We developed a pattern, familiar to many families, whereby the children spent half the holidays with me and half with their father, and alternated, insofar as it was possible, at weekends. Thank God there were the two of them to sustain one another and grumble about this together, since it was to go on for a long time. I remember standing on the nursery floor at Wotton having tidied all their toys away and looking at the departing car, thinking, ‘What is in their heads?’ At around this time I wrote a children’s book and illustrated it. It was really about Oliver and Clementine, of course, and it was always going to be destined for Quentin, who has the paintings now, which are portraits of his children.
There was no sense of unsafety at Wotton although we were an old lady and a younger woman and two small children alone. The whole place was barred up so snugly that its only burglar, during my time, was a ferocious wind that punched holes in three fragile windows, whose panes simply couldn’t take the brunt in spite of their delicate ductility, like that of sails.
I had the notion that I would write some short stories to make a bit of money. I sent five to Auberon Waugh at the Literary Review. He sent them back with a kind note saying that he and his wife had enjoyed reading them in bed. I imagine this was a tease. I then tried applying to The Archers to see if they would like a new scriptwriter, but they wouldn’t.
There’s nothing for it, I thought, but writing a novel. I had bought my father an electric typewriter that he had seen the Observer newspaper was offering at a reasonable price. He passed me his old typewriter, whose keys you really had to think about pinging down like those of an old till.
I wrote my first novel, A Case of Knives, in my bedroom at Wotton House, a room whose mirrored cupboards chopped up the images thrown by the circular mirror the size of the shield of Achilles on the opposite wall.
In the South Pavilion lived Sir John Gielgud. In the morning, you could see his partner Martin taking their shih-tzu for a walk. Opposite Sir John lived an elegant German lawyer who worked between Washington and London and kept this celestial pavilion as his country hideout. He often entertained my children and me to Sunday lunch.

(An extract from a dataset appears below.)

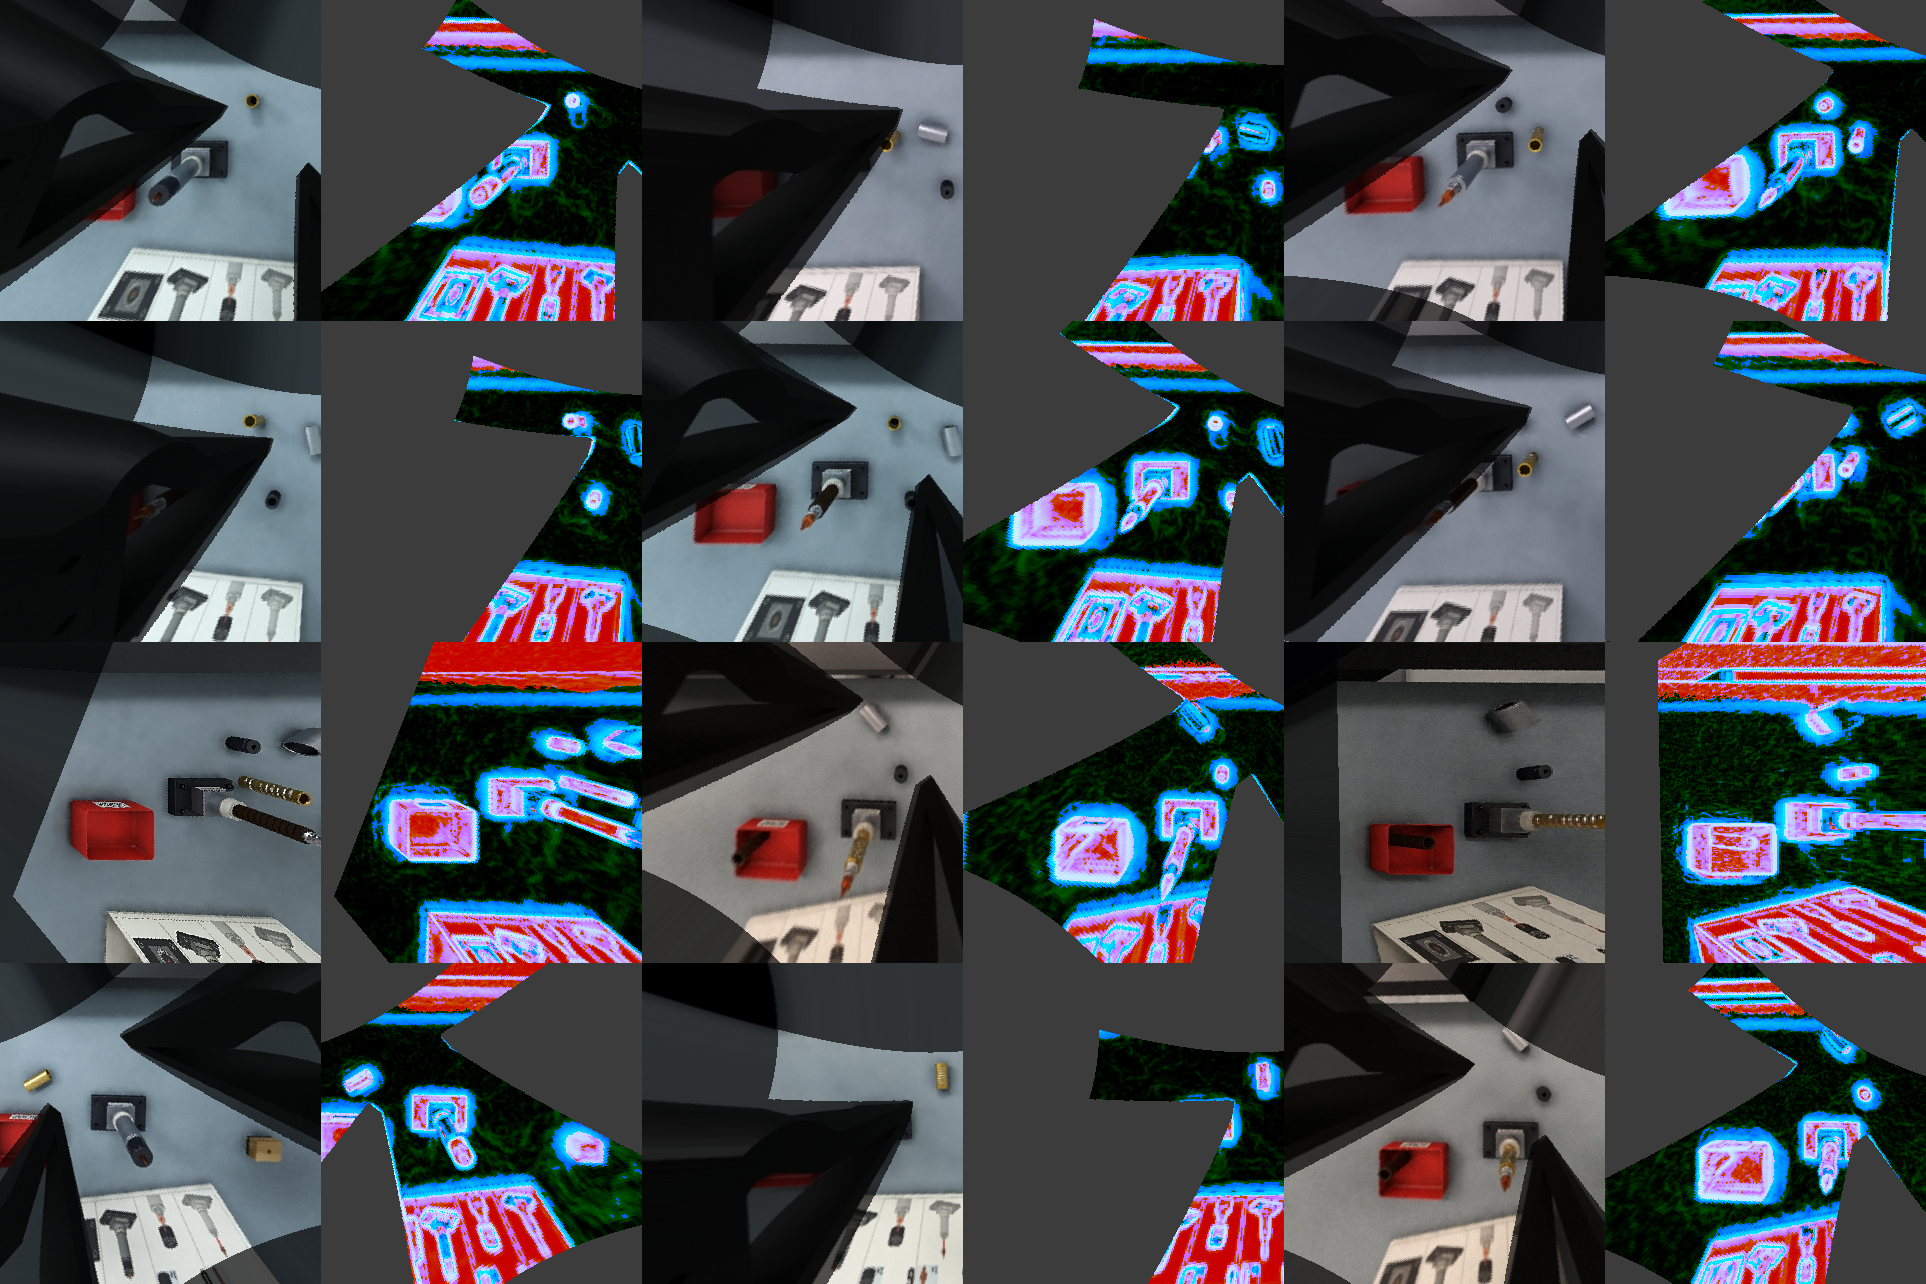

His line in girlfriends was terrifying to one who has never seriously in her life thought of wearing leather. On the whole they turned out to be very nice and, moreover, to do things like run Lufthansa’s legal department or own a chain of supermarkets in the old Austro-Hungarian countries.
Behind this exquisite pavilion was a courtyard containing a long house that had at one point been where beer had been brewed for all the servants employed in the main house. In this house lived Graham C. Greene and his family, including at one point his mother Helga, with whom Raymond Chandler had been in love. Quite briefly, Clarissa Dickson-Wright was his housekeeper, and once she babysat for me. At this point she and I were both what is called ‘practising alcoholics’. I had no idea.
Every day when I woke up at Wotton, I was glad to do so. I suppose that means that one has found a place in the world. Once I saw fox cubs playing leapfrog on the back lawn. I so loved being there and when the children were with me it felt as though beauty in itself might feed them the things that disunity was taking from them. It was a hopelessly over-aestheticised view, I can see. But to this day, I like it when I know that they are in the places where there is beauty.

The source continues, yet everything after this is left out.